The paper (Curry&Liu) p 8 says:
“the increased precipitation in the high latitudes of the Southern Ocean is mainly in a form of snow.
This would increase the ice albedo, reducing absorbed solar radiation and encouraging ice growth. As a consequence, the reduced upward ocean heat flux and increased snowfall associated with the enhanced hydrological cycle tends to maintain the Antarctic sea ice”
This is a basic assumption in the article and I think it has to be wrong.
Snow on ice will never encourage sea or lake ice growth, it`s the other way around.
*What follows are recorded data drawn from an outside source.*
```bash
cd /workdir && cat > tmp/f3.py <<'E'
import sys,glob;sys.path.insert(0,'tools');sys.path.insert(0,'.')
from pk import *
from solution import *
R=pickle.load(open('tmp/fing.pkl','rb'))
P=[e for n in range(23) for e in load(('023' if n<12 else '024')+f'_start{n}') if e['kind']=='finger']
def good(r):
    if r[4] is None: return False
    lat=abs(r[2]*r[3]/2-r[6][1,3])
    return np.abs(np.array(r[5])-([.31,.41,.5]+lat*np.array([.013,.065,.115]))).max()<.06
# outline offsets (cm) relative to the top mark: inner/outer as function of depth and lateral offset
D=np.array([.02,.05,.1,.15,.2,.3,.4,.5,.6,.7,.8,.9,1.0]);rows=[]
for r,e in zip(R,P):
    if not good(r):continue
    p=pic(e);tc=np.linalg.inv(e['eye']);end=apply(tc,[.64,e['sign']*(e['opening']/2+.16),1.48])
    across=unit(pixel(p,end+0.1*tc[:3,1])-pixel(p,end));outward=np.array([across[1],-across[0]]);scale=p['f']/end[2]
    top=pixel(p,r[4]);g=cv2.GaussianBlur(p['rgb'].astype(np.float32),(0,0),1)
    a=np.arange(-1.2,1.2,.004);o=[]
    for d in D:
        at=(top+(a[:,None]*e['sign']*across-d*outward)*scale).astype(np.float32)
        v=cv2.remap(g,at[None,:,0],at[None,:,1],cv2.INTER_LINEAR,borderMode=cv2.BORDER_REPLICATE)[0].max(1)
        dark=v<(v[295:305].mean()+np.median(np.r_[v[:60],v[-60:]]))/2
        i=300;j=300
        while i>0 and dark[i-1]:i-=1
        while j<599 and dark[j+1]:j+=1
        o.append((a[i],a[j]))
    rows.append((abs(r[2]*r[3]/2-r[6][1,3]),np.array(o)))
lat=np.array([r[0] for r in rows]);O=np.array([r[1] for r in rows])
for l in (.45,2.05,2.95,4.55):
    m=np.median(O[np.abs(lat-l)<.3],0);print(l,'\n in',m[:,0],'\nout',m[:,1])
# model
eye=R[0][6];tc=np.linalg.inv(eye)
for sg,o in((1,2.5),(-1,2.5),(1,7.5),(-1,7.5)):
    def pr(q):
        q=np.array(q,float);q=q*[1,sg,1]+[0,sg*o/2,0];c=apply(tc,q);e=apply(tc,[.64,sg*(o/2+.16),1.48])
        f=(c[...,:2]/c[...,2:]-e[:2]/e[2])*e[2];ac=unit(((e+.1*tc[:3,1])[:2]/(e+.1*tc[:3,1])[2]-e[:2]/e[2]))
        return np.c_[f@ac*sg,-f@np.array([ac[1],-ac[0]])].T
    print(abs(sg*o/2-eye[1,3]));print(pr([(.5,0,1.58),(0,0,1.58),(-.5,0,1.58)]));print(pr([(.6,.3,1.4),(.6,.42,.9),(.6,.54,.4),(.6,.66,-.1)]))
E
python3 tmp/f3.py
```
Snow (especially cold dry snow) is very effective as a thermal insulator and will drasticallly reduce ice growth rate. For someone who have tried to “build” and maintain ice roads this is basic knowledge.

By the way Spector,
I spend most of the working part of my day actually using intelligent optimising software; in my case in optimising the “merit Function” I have defined for some Optical system. I have no knowledge of how the program’s Optimisation routines work in detail; except that the simplest of them does do the continuous down hill walk thing; which finds a local optimum.
And they have other more powerful routines that will search for a global optimum; which can take eons; and lead to optical structures that nobody would ever try to turn into “glass and brass”.
But that is simply a tool for me; and I know nothing about the algorithms; except they work very well.
George

So Judith, your protege seems to have explained Antarctic ice build-up and retreat wholly on natural intrinsic oscillations. How does that square with an analysis that seems to be looking more towards AGW forcings or at least speaks of AGW as a wrench in the cogs?